For each document, we had a set of extracted fields with confidence scores. Users could review and verify extracted data, correcting any inaccuracies
Surfaced data with low confidence scores at the top, allowing users to focus on verifying uncertain data first
Every 50 corrections, we'd retrain the model and show the updated performance on their data - continually improving its accuracy over time.
This allowed us to build trust in two stages:
First when users realized that they could trust the model's confidence scores
Second, when users saw the model learn from their corrections
outcome
We launched Artemis 1.0 two weeks ahead of schedule!
This project really drove home how important it is to understand what users actually need and to build trust by being transparent and involving them every step of the way.
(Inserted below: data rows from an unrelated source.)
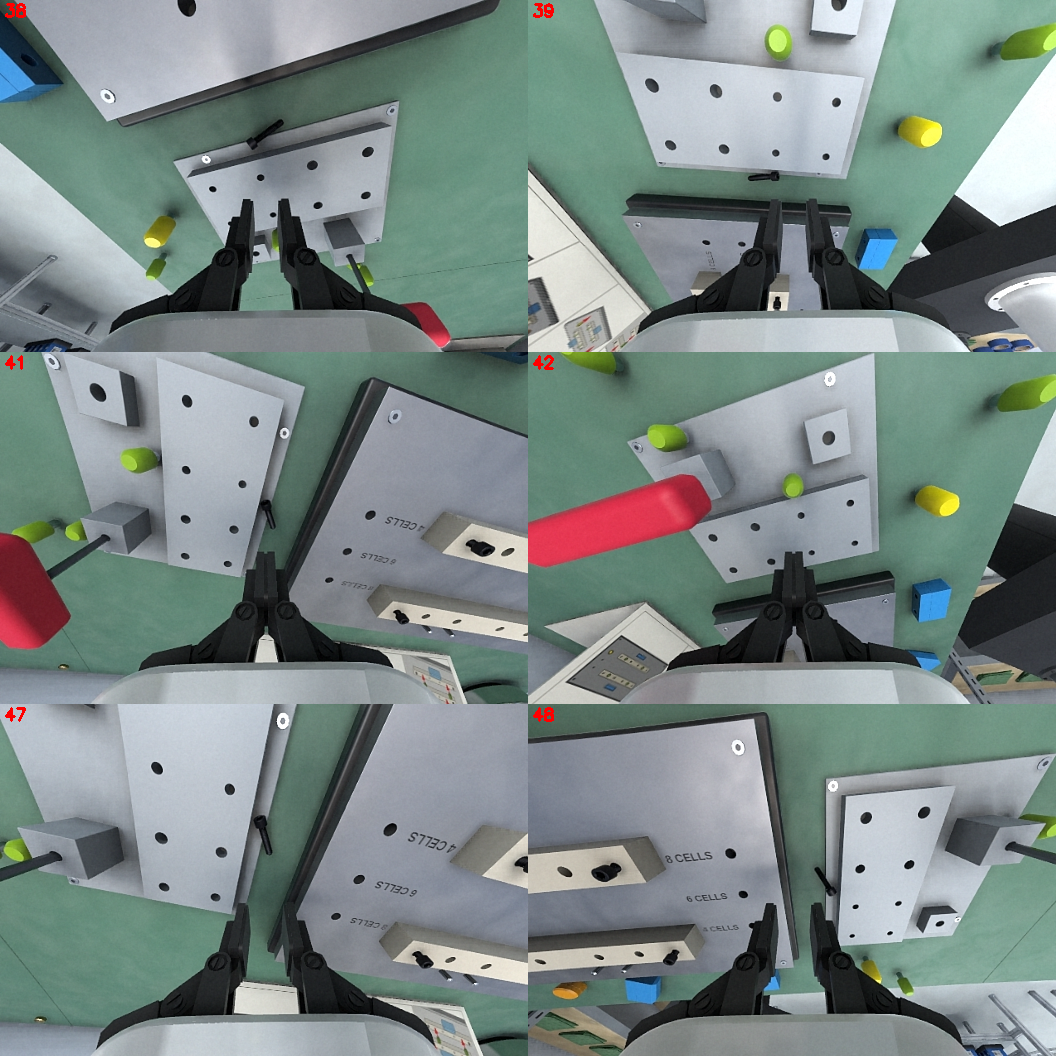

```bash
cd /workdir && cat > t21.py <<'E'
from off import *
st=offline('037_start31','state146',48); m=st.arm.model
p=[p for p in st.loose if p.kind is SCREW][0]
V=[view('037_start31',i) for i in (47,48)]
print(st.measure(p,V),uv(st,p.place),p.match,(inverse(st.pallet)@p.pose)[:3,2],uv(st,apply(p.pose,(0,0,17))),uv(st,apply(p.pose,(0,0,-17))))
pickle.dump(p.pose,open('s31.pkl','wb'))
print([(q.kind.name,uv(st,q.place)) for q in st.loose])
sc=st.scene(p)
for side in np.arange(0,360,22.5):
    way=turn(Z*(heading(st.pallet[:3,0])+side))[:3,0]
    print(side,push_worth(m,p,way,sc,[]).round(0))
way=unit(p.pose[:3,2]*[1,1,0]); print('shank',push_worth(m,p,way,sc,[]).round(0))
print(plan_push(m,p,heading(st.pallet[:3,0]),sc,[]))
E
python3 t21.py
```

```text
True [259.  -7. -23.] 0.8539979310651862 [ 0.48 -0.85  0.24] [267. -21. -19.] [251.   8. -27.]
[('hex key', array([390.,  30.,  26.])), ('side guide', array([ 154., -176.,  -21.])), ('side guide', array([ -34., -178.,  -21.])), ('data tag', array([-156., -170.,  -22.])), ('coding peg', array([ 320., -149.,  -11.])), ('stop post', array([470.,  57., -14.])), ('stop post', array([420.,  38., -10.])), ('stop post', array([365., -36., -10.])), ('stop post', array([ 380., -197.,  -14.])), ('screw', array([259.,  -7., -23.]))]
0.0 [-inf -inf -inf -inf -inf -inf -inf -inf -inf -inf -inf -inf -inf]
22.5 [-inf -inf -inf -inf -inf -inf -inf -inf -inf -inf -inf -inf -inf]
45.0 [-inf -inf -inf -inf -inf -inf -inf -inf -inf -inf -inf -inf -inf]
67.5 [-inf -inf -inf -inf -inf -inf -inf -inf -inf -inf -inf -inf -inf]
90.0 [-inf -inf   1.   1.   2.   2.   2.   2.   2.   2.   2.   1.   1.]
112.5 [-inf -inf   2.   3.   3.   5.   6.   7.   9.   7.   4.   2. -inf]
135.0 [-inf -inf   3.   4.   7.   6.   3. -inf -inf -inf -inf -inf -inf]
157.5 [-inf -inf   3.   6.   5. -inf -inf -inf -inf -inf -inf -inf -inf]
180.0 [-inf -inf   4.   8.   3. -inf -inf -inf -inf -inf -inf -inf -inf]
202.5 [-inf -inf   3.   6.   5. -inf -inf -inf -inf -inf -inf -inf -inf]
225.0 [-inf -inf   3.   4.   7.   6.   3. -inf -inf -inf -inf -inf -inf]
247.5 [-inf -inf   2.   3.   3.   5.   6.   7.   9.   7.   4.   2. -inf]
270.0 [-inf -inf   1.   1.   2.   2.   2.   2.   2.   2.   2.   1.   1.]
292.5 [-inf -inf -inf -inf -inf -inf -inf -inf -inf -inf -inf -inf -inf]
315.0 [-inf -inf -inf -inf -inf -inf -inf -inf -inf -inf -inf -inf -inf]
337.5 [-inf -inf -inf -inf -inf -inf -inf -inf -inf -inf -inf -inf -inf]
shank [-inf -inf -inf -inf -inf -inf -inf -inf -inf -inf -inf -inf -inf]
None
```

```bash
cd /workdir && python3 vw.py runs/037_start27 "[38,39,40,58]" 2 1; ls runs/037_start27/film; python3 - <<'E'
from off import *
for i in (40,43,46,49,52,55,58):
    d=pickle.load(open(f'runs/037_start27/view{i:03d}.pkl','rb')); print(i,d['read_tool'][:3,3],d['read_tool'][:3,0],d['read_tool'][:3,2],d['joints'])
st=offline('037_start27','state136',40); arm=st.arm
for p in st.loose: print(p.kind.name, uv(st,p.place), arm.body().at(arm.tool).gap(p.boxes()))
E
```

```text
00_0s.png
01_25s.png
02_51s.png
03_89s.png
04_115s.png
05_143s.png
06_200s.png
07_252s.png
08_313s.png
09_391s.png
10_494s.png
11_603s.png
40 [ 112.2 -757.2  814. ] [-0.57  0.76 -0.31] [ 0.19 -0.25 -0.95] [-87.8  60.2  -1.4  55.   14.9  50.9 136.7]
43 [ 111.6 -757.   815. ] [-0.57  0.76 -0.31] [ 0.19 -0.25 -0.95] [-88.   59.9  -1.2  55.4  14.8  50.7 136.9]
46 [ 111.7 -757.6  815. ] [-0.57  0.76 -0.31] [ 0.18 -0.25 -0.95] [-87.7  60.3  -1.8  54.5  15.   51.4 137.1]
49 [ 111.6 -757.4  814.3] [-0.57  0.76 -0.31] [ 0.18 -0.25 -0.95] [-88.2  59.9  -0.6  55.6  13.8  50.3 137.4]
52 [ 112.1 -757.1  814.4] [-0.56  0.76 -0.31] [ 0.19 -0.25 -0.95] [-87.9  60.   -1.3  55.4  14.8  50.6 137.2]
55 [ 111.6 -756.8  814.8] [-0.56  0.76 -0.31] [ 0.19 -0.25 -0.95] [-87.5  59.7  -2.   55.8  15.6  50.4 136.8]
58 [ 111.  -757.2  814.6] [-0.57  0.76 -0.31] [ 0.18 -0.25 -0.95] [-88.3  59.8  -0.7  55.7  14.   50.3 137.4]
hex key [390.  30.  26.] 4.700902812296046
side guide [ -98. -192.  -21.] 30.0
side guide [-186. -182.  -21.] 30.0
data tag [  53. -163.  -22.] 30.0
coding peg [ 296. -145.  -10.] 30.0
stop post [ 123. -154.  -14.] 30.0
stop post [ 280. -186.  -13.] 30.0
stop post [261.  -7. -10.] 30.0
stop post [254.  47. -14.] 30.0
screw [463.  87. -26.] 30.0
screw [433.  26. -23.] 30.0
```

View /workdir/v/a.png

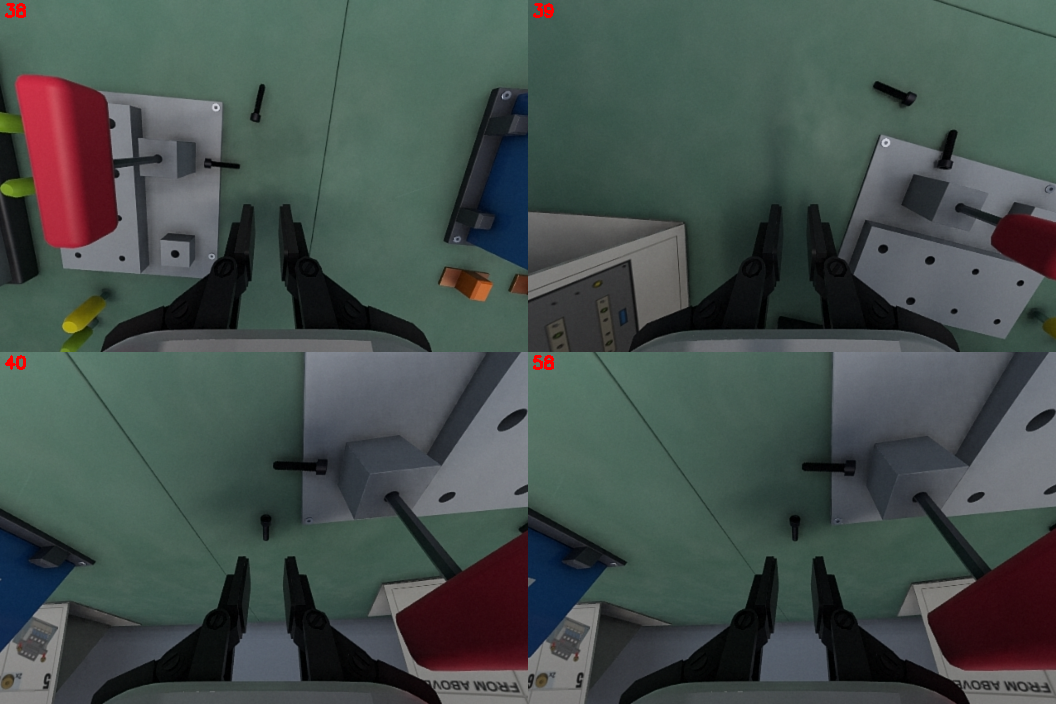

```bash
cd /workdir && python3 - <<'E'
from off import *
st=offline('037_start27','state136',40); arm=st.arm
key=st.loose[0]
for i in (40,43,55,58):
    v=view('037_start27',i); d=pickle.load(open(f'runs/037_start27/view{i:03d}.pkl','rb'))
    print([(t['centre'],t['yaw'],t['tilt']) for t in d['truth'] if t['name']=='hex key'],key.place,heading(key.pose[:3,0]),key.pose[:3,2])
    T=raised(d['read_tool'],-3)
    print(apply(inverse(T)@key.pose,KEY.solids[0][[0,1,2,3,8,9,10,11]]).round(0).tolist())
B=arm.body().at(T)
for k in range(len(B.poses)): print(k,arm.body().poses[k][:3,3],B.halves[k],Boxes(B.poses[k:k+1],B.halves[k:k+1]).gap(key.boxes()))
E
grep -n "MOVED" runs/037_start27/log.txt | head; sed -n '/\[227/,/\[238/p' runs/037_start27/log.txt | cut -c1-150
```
Honestly, it was exciting to see how combining AI with thoughtful design could not only tackle a really tricky technical problem but also win over skeptical users. The success of Artemis showed me firsthand that when you align innovative tech with a user-first approach, you create solutions that truly make an impact—and deliver real business value
Reduced processing time (north star metric) from 20 mins to 2 mins per document
with 95% data extraction accuracy
Secured a $1.2 million annual contract
Reflection
For AI products, building trust is just as important as the functional product experience
“Working on this project taught me that for AI products, building trust is just as important as delivering a great functional experience. I realized how critical it is to truly understand user needs and involve them every step of the way, especially when skepticism is high. By combining innovation with thoughtful design choices, we didn’t just solve a tough technical challenge—we built transparency and trust with our users. Seeing the success of Artemis firsthand reinforced for me that aligning innovation with user-centric design can create solutions that are not only impactful but also deeply valued by the people who use them.”